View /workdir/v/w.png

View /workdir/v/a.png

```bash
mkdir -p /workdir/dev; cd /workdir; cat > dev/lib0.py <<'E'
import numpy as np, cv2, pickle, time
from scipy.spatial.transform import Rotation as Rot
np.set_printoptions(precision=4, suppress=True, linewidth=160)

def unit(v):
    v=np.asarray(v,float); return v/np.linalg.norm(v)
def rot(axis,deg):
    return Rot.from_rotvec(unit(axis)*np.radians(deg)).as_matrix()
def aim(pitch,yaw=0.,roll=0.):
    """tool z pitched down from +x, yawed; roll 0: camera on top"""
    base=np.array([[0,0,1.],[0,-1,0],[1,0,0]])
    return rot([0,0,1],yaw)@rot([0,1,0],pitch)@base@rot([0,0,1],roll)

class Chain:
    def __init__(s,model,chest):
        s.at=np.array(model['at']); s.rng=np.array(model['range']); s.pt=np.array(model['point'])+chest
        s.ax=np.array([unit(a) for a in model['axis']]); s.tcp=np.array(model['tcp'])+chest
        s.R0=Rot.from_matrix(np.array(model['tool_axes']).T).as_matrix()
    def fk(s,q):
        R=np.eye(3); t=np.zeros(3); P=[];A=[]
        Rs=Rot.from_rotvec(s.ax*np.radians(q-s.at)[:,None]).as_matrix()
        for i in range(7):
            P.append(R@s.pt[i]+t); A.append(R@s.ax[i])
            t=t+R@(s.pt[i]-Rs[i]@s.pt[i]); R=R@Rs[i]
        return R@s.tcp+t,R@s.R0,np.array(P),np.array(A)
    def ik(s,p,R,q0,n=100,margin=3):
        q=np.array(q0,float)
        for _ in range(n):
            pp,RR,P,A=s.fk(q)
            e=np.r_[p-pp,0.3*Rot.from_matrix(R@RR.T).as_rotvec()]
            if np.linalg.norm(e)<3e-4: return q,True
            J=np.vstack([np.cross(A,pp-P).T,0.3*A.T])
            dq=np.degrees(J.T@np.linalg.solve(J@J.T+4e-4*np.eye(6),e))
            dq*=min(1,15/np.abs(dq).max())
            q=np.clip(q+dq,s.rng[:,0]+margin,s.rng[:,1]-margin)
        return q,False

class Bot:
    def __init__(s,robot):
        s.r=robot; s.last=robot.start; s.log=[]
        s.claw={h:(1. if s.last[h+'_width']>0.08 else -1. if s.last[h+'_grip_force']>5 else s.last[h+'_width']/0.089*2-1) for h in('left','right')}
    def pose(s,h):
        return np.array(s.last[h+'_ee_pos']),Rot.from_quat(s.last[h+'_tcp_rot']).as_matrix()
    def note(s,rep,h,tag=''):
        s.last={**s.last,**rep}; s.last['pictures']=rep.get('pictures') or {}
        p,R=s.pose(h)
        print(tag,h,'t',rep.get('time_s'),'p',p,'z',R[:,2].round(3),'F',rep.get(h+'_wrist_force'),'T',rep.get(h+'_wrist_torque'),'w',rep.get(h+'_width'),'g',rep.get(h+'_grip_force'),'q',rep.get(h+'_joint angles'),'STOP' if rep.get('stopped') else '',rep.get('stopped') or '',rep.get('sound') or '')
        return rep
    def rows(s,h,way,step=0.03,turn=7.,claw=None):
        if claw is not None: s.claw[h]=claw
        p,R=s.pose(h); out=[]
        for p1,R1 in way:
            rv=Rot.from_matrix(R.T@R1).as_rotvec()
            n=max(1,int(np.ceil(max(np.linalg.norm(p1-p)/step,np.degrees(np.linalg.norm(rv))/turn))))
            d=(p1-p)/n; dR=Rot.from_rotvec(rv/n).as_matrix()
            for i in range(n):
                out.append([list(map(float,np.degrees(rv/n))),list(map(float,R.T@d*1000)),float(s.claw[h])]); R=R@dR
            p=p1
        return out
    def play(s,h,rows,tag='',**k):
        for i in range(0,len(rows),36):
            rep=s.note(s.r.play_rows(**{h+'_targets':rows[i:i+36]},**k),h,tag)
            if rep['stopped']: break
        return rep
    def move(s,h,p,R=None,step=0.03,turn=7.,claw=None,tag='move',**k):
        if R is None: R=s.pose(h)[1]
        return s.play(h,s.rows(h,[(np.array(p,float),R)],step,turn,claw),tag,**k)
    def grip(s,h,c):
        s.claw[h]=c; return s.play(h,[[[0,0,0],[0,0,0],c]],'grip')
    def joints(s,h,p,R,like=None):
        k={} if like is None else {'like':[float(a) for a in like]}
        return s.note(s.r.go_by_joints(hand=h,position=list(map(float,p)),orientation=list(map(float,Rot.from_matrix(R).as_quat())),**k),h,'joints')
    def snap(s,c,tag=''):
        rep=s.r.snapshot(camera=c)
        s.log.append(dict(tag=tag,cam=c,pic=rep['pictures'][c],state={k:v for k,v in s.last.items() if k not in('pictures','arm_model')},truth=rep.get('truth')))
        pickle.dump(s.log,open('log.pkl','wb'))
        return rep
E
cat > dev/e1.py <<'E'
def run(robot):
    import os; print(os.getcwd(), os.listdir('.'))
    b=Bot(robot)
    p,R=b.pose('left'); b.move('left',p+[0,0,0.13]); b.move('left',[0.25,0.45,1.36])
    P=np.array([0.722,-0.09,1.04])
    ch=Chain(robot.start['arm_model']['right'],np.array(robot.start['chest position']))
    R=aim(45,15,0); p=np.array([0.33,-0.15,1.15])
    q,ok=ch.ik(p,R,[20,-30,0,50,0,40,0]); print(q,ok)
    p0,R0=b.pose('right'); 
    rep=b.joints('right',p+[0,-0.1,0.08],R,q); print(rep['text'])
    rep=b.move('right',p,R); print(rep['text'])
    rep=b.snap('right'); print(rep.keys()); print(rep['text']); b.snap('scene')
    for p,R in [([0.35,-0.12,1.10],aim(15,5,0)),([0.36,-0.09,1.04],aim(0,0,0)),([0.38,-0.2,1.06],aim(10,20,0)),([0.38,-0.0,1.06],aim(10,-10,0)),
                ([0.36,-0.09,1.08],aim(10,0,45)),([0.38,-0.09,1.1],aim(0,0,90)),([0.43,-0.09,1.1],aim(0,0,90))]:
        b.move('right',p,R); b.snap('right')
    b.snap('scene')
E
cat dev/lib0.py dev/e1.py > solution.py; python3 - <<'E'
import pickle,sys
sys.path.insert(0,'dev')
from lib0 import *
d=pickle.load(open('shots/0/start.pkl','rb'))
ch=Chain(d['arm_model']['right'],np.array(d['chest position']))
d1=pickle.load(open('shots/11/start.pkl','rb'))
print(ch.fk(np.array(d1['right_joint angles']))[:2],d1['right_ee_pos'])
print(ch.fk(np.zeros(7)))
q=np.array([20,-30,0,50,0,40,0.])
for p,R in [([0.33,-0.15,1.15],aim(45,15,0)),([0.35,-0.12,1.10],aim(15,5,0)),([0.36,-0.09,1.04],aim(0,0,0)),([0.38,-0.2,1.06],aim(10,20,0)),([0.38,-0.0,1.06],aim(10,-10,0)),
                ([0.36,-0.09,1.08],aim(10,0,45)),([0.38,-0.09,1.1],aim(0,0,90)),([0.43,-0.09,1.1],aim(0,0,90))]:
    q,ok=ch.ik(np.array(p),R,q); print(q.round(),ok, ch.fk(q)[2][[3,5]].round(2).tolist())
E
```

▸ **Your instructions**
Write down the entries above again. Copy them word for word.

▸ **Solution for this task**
View /workdir/v/w.png

View /workdir/v/a.png

```bash
mkdir -p /workdir/dev; cd /workdir; cat > dev/lib0.py <<'E'
import numpy as np, cv2, pickle, time
from scipy.spatial.transform import Rotation as Rot
np.set_printoptions(precision=4, suppress=True, linewidth=160)

def unit(v):
    v=np.asarray(v,float); return v/np.linalg.norm(v)
def rot(axis,deg):
    return Rot.from_rotvec(unit(axis)*np.radians(deg)).as_matrix()
def aim(pitch,yaw=0.,roll=0.):
    """tool z pitched down from +x, yawed; roll 0: camera on top"""
    base=np.array([[0,0,1.],[0,-1,0],[1,0,0]])
    return rot([0,0,1],yaw)@rot([0,1,0],pitch)@base@rot([0,0,1],roll)

class Chain:
    def __init__(s,model,chest):
        s.at=np.array(model['at']); s.rng=np.array(model['range']); s.pt=np.array(model['point'])+chest
        s.ax=np.array([unit(a) for a in model['axis']]); s.tcp=np.array(model['tcp'])+chest
        s.R0=Rot.from_matrix(np.array(model['tool_axes']).T).as_matrix()
    def fk(s,q):
        R=np.eye(3); t=np.zeros(3); P=[];A=[]
        Rs=Rot.from_rotvec(s.ax*np.radians(q-s.at)[:,None]).as_matrix()
        for i in range(7):
            P.append(R@s.pt[i]+t); A.append(R@s.ax[i])
            t=t+R@(s.pt[i]-Rs[i]@s.pt[i]); R=R@Rs[i]
        return R@s.tcp+t,R@s.R0,np.array(P),np.array(A)
    def ik(s,p,R,q0,n=100,margin=3):
        q=np.array(q0,float)
        for _ in range(n):
            pp,RR,P,A=s.fk(q)
            e=np.r_[p-pp,0.3*Rot.from_matrix(R@RR.T).as_rotvec()]
            if np.linalg.norm(e)<3e-4: return q,True
            J=np.vstack([np.cross(A,pp-P).T,0.3*A.T])
            dq=np.degrees(J.T@np.linalg.solve(J@J.T+4e-4*np.eye(6),e))
            dq*=min(1,15/np.abs(dq).max())
            q=np.clip(q+dq,s.rng[:,0]+margin,s.rng[:,1]-margin)
        return q,False

class Bot:
    def __init__(s,robot):
        s.r=robot; s.last=robot.start; s.log=[]
        s.claw={h:(1. if s.last[h+'_width']>0.08 else -1. if s.last[h+'_grip_force']>5 else s.last[h+'_width']/0.089*2-1) for h in('left','right')}
    def pose(s,h):
        return np.array(s.last[h+'_ee_pos']),Rot.from_quat(s.last[h+'_tcp_rot']).as_matrix()
    def note(s,rep,h,tag=''):
        s.last={**s.last,**rep}; s.last['pictures']=rep.get('pictures') or {}
        p,R=s.pose(h)
        print(tag,h,'t',rep.get('time_s'),'p',p,'z',R[:,2].round(3),'F',rep.get(h+'_wrist_force'),'T',rep.get(h+'_wrist_torque'),'w',rep.get(h+'_width'),'g',rep.get(h+'_grip_force'),'q',rep.get(h+'_joint angles'),'STOP' if rep.get('stopped') else '',rep.get('stopped') or '',rep.get('sound') or '')
        return rep
    def rows(s,h,way,step=0.03,turn=7.,claw=None):
        if claw is not None: s.claw[h]=claw
        p,R=s.pose(h); out=[]
        for p1,R1 in way:
            rv=Rot.from_matrix(R.T@R1).as_rotvec()
            n=max(1,int(np.ceil(max(np.linalg.norm(p1-p)/step,np.degrees(np.linalg.norm(rv))/turn))))
            d=(p1-p)/n; dR=Rot.from_rotvec(rv/n).as_matrix()
            for i in range(n):
                out.append([list(map(float,np.degrees(rv/n))),list(map(float,R.T@d*1000)),float(s.claw[h])]); R=R@dR
            p=p1
        return out
    def play(s,h,rows,tag='',**k):
        for i in range(0,len(rows),36):
            rep=s.note(s.r.play_rows(**{h+'_targets':rows[i:i+36]},**k),h,tag)
            if rep['stopped']: break
        return rep
    def move(s,h,p,R=None,step=0.03,turn=7.,claw=None,tag='move',**k):
        if R is None: R=s.pose(h)[1]
        return s.play(h,s.rows(h,[(np.array(p,float),R)],step,turn,claw),tag,**k)
    def grip(s,h,c):
        s.claw[h]=c; return s.play(h,[[[0,0,0],[0,0,0],c]],'grip')
    def joints(s,h,p,R,like=None):
        k={} if like is None else {'like':[float(a) for a in like]}
        return s.note(s.r.go_by_joints(hand=h,position=list(map(float,p)),orientation=list(map(float,Rot.from_matrix(R).as_quat())),**k),h,'joints')
    def snap(s,c,tag=''):
        rep=s.r.snapshot(camera=c)
        s.log.append(dict(tag=tag,cam=c,pic=rep['pictures'][c],state={k:v for k,v in s.last.items() if k not in('pictures','arm_model')},truth=rep.get('truth')))
        pickle.dump(s.log,open('log.pkl','wb'))
        return rep
E
cat > dev/e1.py <<'E'
def run(robot):
    import os; print(os.getcwd(), os.listdir('.'))
    b=Bot(robot)
    p,R=b.pose('left'); b.move('left',p+[0,0,0.13]); b.move('left',[0.25,0.45,1.36])
    P=np.array([0.722,-0.09,1.04])
    ch=Chain(robot.start['arm_model']['right'],np.array(robot.start['chest position']))
    R=aim(45,15,0); p=np.array([0.33,-0.15,1.15])
    q,ok=ch.ik(p,R,[20,-30,0,50,0,40,0]); print(q,ok)
    p0,R0=b.pose('right'); 
    rep=b.joints('right',p+[0,-0.1,0.08],R,q); print(rep['text'])
    rep=b.move('right',p,R); print(rep['text'])
    rep=b.snap('right'); print(rep.keys()); print(rep['text']); b.snap('scene')
    for p,R in [([0.35,-0.12,1.10],aim(15,5,0)),([0.36,-0.09,1.04],aim(0,0,0)),([0.38,-0.2,1.06],aim(10,20,0)),([0.38,-0.0,1.06],aim(10,-10,0)),
                ([0.36,-0.09,1.08],aim(10,0,45)),([0.38,-0.09,1.1],aim(0,0,90)),([0.43,-0.09,1.1],aim(0,0,90))]:
        b.move('right',p,R); b.snap('right')
    b.snap('scene')
E
cat dev/lib0.py dev/e1.py > solution.py; python3 - <<'E'
import pickle,sys
sys.path.insert(0,'dev')
from lib0 import *
d=pickle.load(open('shots/0/start.pkl','rb'))
ch=Chain(d['arm_model']['right'],np.array(d['chest position']))
d1=pickle.load(open('shots/11/start.pkl','rb'))
print(ch.fk(np.array(d1['right_joint angles']))[:2],d1['right_ee_pos'])
print(ch.fk(np.zeros(7)))
q=np.array([20,-30,0,50,0,40,0.])
for p,R in [([0.33,-0.15,1.15],aim(45,15,0)),([0.35,-0.12,1.10],aim(15,5,0)),([0.36,-0.09,1.04],aim(0,0,0)),([0.38,-0.2,1.06],aim(10,20,0)),([0.38,-0.0,1.06],aim(10,-10,0)),
                ([0.36,-0.09,1.08],aim(10,0,45)),([0.38,-0.09,1.1],aim(0,0,90)),([0.43,-0.09,1.1],aim(0,0,90))]:
    q,ok=ch.ik(np.array(p),R,q); print(q.round(),ok, ch.fk(q)[2][[3,5]].round(2).tolist())
E
```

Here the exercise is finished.